Notice: This material will be included in a forthcoming (summer 2000) book with the tentative title Experiencing Geometry in Euclidean, Spherical, and Hyperbolic Spaces. This new book will be an expanded and updated version of Experiencing Geometry on Plane and Sphere. This material is in draft form and may not be duplicated or quoted without the author's written permission, except for purposes of review or trying out the material with students. As always comments are welcome and will affect the final draft. Send comments to dwh2@cornell.edu.
Chapter 10
Let the following be postulated: that, if a straight line falling on two straight lines make the interior angles on the same side less than two right angles, the two straight lines, if produced indefinitely, meet on that side on which are the angles less than the two right angles.
— Euclid, Elements, Postulate 5 [A: Euclid]
Parallel Lines on the Plane Are Special
Up to this point we have not had to assume anything about parallel lines.
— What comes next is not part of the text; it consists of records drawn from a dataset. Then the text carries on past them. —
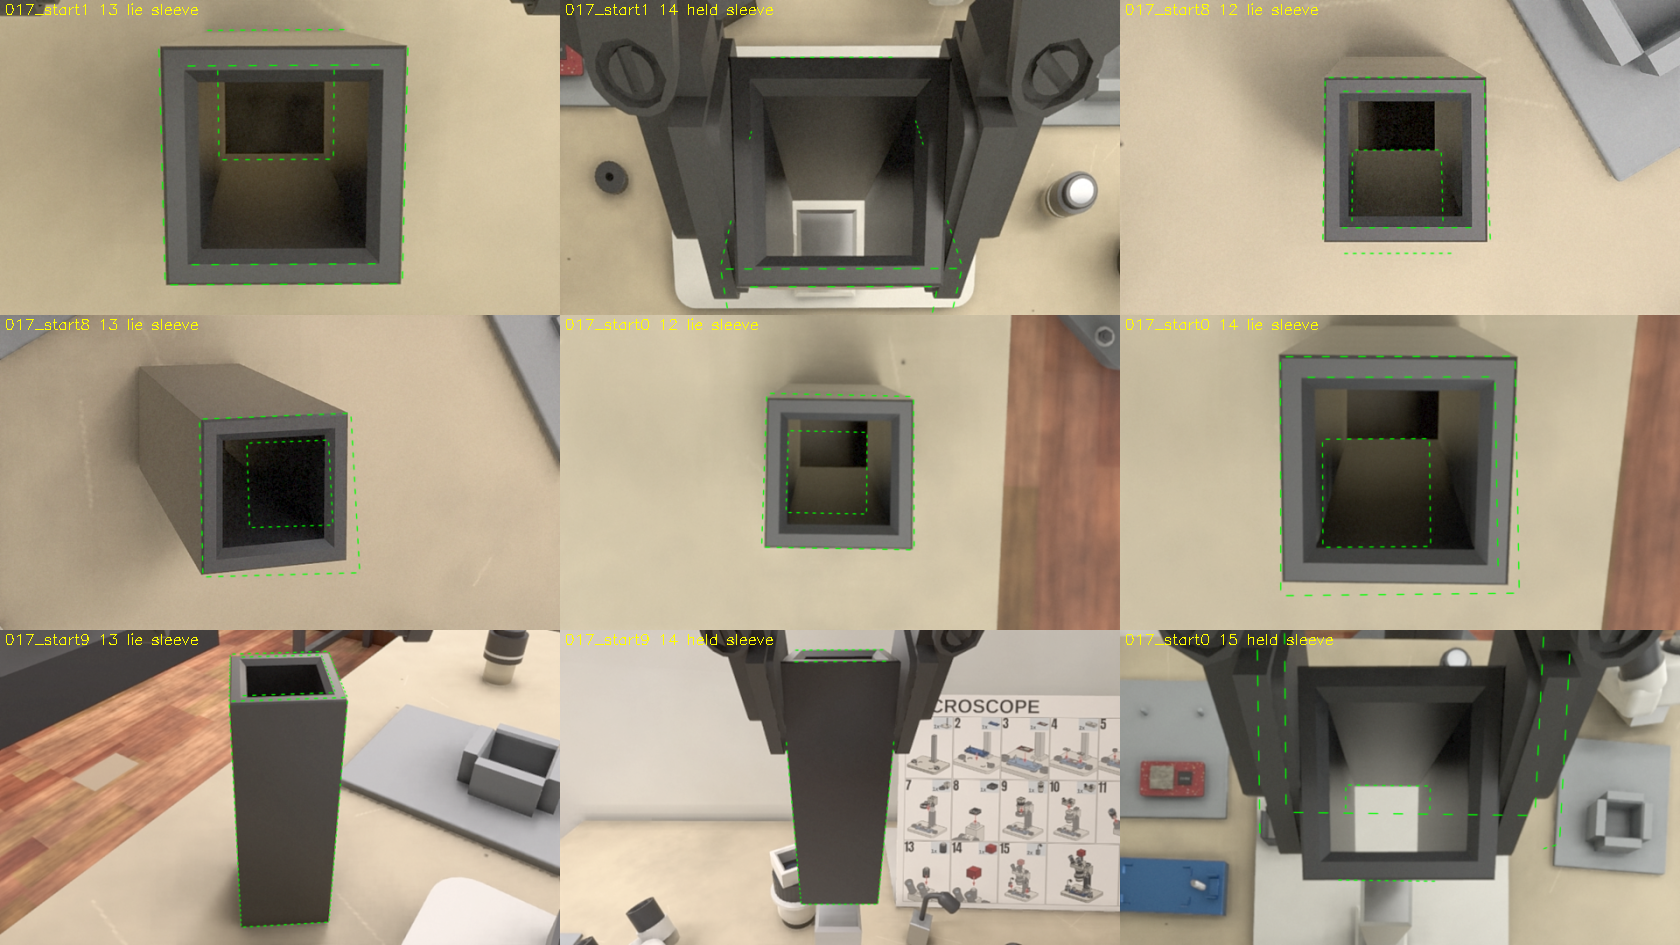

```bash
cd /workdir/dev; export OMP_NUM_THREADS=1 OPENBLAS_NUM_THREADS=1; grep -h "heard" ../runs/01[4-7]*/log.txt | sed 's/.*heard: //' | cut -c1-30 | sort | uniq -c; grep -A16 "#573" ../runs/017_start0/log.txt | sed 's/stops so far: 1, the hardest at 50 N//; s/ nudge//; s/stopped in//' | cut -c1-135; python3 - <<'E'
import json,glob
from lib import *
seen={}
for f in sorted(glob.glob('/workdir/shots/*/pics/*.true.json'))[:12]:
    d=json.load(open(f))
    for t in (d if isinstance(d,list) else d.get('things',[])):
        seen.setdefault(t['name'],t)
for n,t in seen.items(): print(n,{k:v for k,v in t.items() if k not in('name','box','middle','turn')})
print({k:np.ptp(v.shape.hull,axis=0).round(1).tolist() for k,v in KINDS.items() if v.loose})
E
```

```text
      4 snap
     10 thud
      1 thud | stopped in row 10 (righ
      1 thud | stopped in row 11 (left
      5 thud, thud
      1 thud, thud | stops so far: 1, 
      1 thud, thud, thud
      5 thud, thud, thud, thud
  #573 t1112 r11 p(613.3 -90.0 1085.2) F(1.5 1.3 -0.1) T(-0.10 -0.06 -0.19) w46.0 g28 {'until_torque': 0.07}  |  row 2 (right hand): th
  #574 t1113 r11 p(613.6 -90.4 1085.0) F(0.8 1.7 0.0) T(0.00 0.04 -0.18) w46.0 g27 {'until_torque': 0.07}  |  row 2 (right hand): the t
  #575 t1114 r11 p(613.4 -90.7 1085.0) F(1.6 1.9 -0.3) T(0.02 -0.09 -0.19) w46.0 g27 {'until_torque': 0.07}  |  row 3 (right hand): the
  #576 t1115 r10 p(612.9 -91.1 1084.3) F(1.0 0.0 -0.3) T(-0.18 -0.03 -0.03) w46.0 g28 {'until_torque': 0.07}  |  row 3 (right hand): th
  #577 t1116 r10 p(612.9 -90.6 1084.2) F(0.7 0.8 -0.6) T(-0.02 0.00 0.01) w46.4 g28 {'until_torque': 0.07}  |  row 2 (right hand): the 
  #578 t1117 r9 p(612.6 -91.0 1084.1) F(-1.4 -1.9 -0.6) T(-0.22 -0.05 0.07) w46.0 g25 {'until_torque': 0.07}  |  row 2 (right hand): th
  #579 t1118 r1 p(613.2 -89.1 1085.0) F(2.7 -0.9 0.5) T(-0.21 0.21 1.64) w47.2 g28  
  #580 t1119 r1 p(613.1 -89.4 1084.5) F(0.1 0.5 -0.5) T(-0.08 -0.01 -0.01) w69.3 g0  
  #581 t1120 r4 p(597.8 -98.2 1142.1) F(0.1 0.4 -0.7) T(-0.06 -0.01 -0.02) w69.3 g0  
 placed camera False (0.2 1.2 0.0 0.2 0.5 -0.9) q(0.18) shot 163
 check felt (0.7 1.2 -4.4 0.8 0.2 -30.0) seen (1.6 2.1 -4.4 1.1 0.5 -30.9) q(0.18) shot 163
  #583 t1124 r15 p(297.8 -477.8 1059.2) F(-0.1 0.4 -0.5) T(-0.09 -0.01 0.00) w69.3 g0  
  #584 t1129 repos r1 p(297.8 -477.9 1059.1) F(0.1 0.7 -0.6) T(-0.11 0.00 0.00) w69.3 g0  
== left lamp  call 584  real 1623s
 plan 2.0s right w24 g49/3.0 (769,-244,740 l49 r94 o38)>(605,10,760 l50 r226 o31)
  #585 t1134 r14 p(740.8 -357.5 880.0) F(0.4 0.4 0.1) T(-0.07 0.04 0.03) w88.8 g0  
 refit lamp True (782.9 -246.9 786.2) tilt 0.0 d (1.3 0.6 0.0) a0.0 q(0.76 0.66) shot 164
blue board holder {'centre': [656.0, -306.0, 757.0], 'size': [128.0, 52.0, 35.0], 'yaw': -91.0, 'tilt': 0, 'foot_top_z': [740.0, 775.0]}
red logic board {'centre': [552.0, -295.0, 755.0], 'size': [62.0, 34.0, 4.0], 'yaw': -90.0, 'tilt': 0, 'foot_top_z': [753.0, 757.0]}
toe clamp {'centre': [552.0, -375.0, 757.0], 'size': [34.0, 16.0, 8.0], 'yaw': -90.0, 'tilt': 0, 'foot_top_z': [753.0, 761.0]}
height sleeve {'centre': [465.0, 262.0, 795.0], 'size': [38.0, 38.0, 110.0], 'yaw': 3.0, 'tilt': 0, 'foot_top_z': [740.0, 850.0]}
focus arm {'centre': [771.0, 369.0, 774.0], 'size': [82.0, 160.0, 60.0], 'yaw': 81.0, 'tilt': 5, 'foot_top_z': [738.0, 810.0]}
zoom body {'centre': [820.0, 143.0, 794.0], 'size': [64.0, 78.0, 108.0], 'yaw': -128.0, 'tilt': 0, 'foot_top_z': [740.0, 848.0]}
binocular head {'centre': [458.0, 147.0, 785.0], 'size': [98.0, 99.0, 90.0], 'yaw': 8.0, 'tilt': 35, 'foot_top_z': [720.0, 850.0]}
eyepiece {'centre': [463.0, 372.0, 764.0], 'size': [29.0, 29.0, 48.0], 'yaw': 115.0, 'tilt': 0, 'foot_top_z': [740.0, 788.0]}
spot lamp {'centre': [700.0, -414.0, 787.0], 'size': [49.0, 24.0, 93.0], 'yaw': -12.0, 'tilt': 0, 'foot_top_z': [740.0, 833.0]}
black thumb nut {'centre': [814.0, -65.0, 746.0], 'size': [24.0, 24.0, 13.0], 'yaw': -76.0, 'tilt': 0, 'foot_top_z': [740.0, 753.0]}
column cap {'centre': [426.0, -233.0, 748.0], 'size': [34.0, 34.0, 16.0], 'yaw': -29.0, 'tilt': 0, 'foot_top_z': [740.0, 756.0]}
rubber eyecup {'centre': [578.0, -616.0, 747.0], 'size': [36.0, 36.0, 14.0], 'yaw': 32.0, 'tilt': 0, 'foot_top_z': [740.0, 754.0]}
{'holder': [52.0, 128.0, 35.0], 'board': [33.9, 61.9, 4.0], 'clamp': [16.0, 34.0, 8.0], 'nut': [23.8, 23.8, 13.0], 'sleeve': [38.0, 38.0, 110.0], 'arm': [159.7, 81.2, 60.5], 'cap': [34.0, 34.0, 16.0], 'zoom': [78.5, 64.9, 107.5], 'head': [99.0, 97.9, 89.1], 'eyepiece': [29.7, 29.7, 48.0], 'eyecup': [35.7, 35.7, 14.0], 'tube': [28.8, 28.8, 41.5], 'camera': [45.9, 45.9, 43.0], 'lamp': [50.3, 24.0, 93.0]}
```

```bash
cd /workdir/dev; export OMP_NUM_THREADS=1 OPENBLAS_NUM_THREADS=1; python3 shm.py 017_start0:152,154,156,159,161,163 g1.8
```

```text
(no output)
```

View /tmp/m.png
No version of a parallel postulate has been necessary either on the plane or on a sphere or on a hyperbolic plane. We defined the concrete notion of parallel transport and proved in Problem 8.2 that on the plane parallel transported lines do not intersect. Now in this chapter we will look at two important properties on the plane:
If two lines on the plane are parallel transports of each other along some transversal, then they are parallel transports along any transversal. (Problem 10.1)
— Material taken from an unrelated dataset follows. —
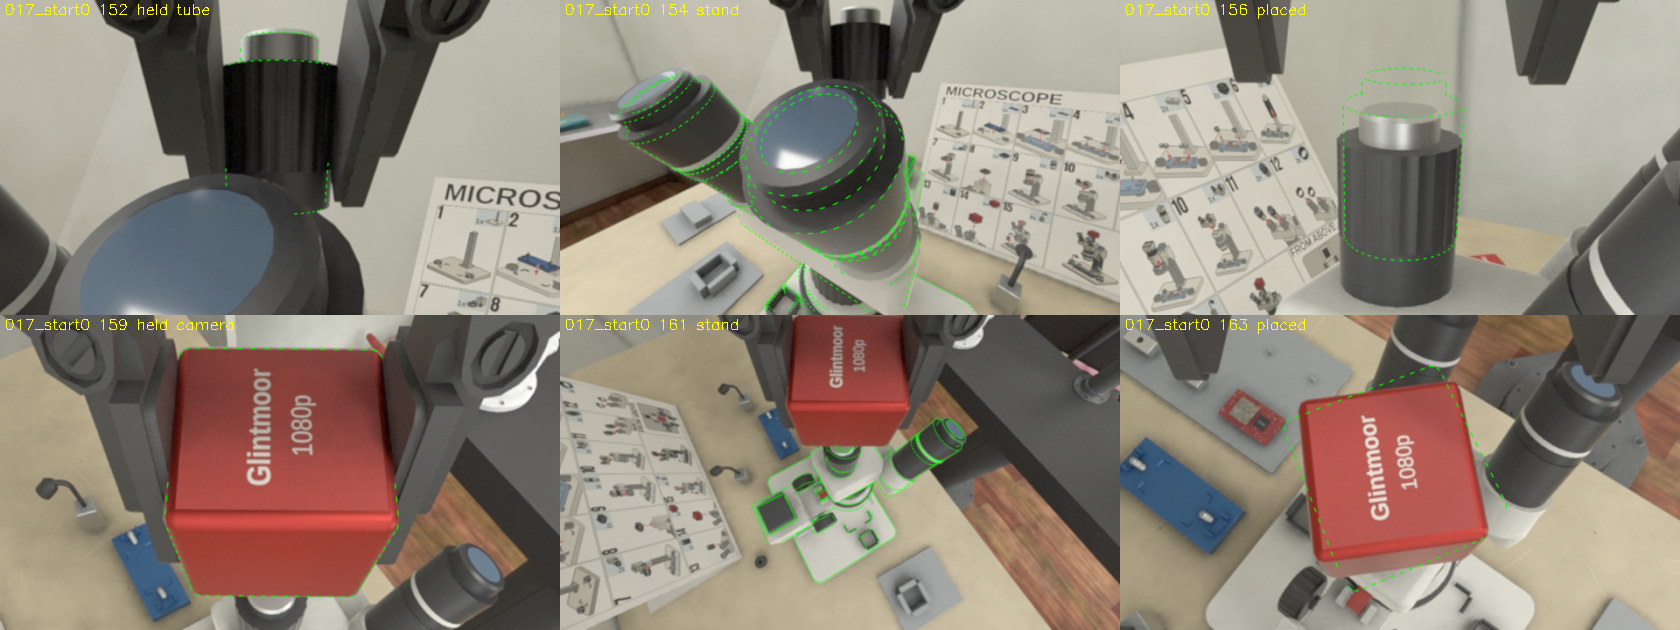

On the plane the sum of the interior angles of a triangle is always 180°. (Problem 10.4)
Neither of these properties is true on a sphere or on a hyperbolic plane and thus both need an additional assumption on the plane for their proofs. The various assumptions that permit proofs of these two statements are collectively termed the Parallel Postulates. Only the two statements above are needed from this chapter for the rest of the book. Therefore, it is possible to omit this chapter and assume one of the above two statements and then prove the other. However, parallel postulates have a historical importance and have a central position in many geometry textbooks and in many expositions about non-Euclidean geometries. The problems in this chapter are an attempt to help people unravel and enhance their understanding of parallel postulates. Comparing the situations on the plane with a sphere and a hyperbolic plane is a powerful tool for unearthing our hidden assumptions and misconceptions about the notion of parallel on the plane.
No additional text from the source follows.